Sasaran jangka menengah termasuk menentang kebijakan ekspansionis Rumania di Republik Moldova dan menentang kerja sama antara Republik Moldova dan NATO.
Dokumen FSB menjabarkan tujuan jangka panjang termasuk penciptaan pengaruh kelompok pro-Rusia yang stabil di elit politik dan ekonomi Moldova dan pembentukan sikap negatif terhadap NATO.

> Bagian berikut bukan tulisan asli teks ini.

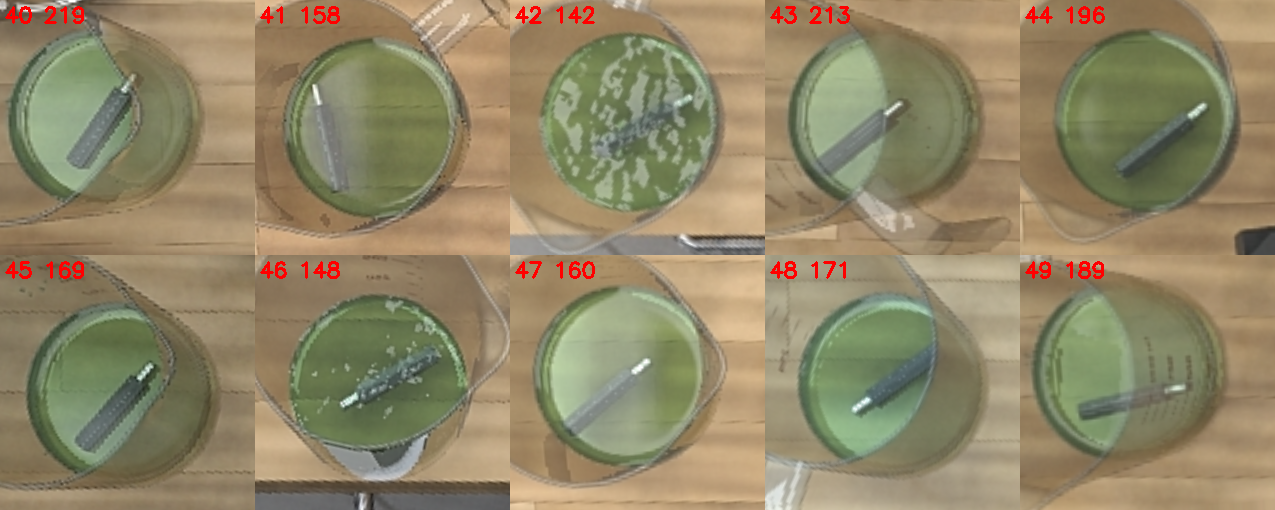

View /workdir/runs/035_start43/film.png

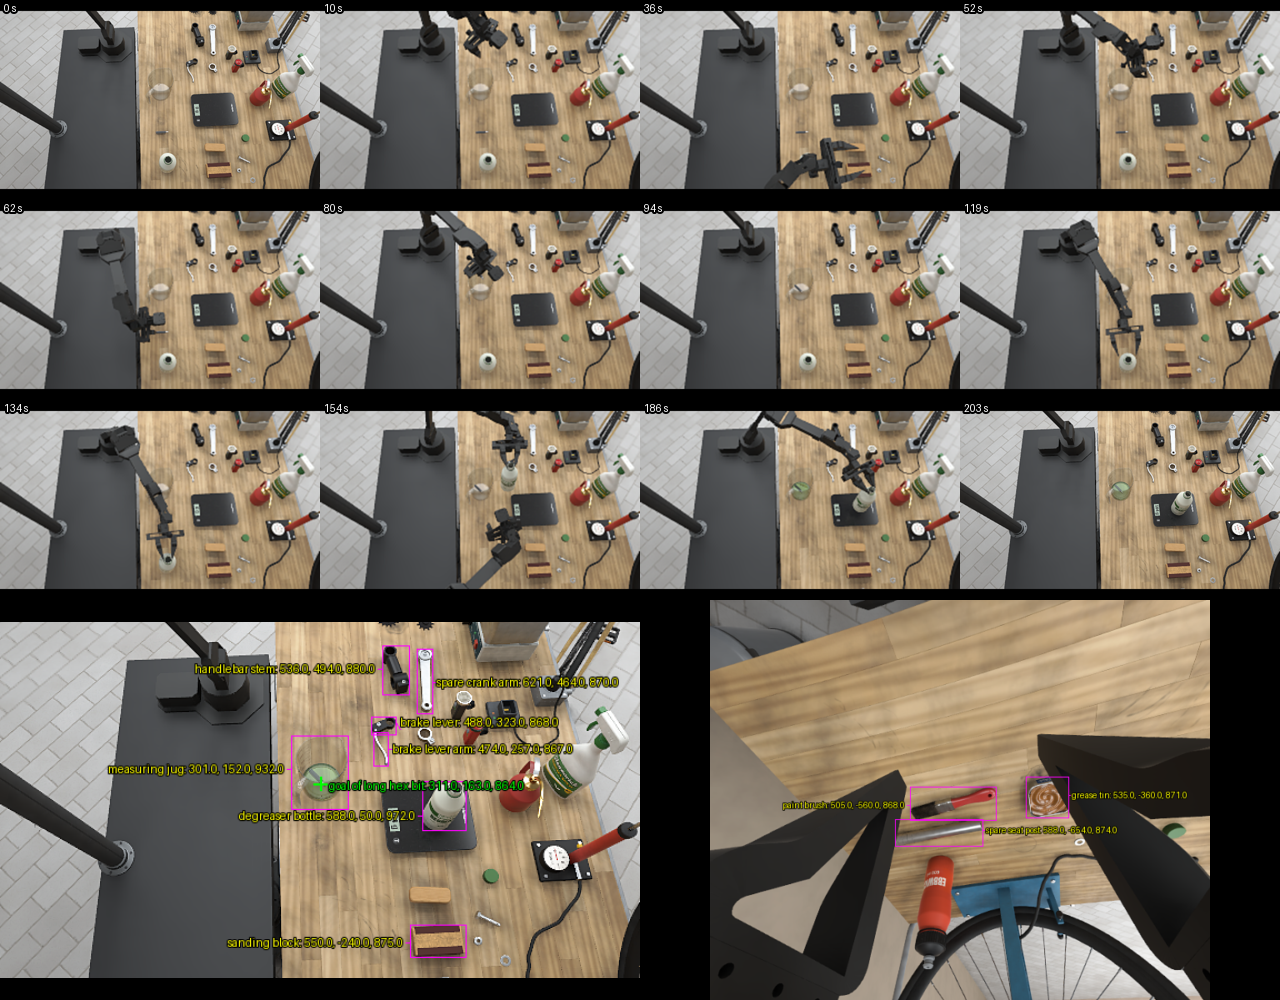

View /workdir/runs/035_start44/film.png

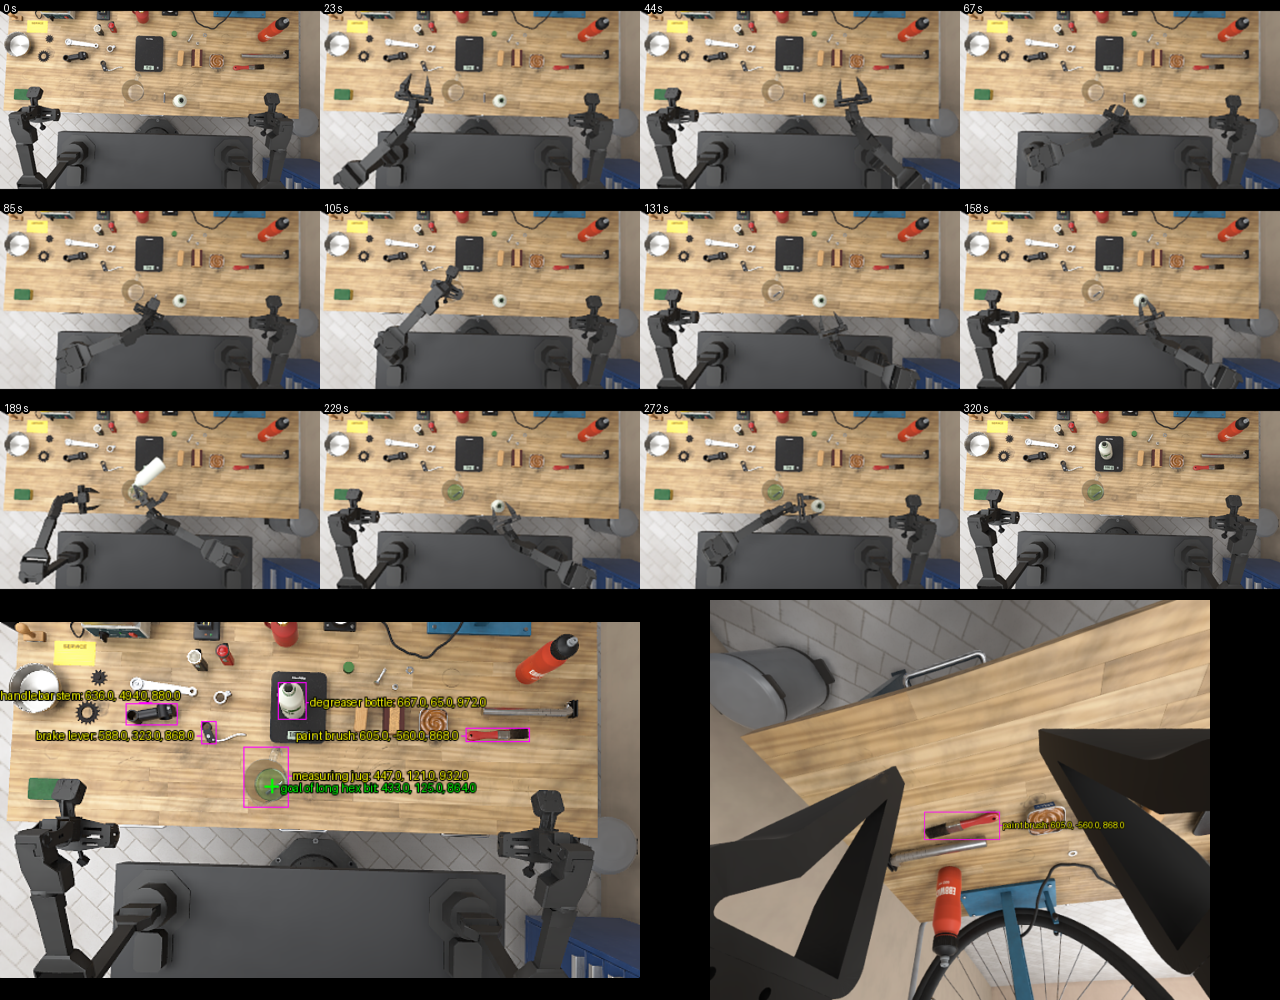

“Kami tidak tahu apa-apa tentang keberadaan rencana semacam itu. Saya tidak mengesampingkan bahwa ini adalah palsu lainnya. Rusia selalu dan tetap terbuka untuk membangun hubungan bertetangga yang baik dan saling menguntungkan, termasuk dengan Moldova,” terang juru bicara Kremlin Dmitry Peskov saat ditanya tentang dokumen tersebut pada Kamis (16/3/2023),
"Kami sangat menyesal bahwa kepemimpinan Moldova saat ini mengalami prasangka yang sepenuhnya tidak dapat dibenarkan dan tidak berdasar terhadap Moskow,” lanjutnya.
Rusia menuduh Ukraina berencana untuk menyerang dan mengambil alih Transnistria, yang berbatasan dengan Ukraina barat daya. Kementerian pertahanan Rusia mengatakan bulan lalu bahwa Ukraina sedang mengumpulkan senjata di beberapa desa perbatasan. Moldova dan Ukraina sama-sama menolak klaim tersebut.
Bulan lalu, Presiden Rusia Vladimir Putin membatalkan dekrit tahun 2012 yang mendukung kedaulatan Moldova, dengan mengatakan langkah itu untuk “memastikan kepentingan nasional Rusia sehubungan dengan perubahan besar yang terjadi dalam hubungan internasional.”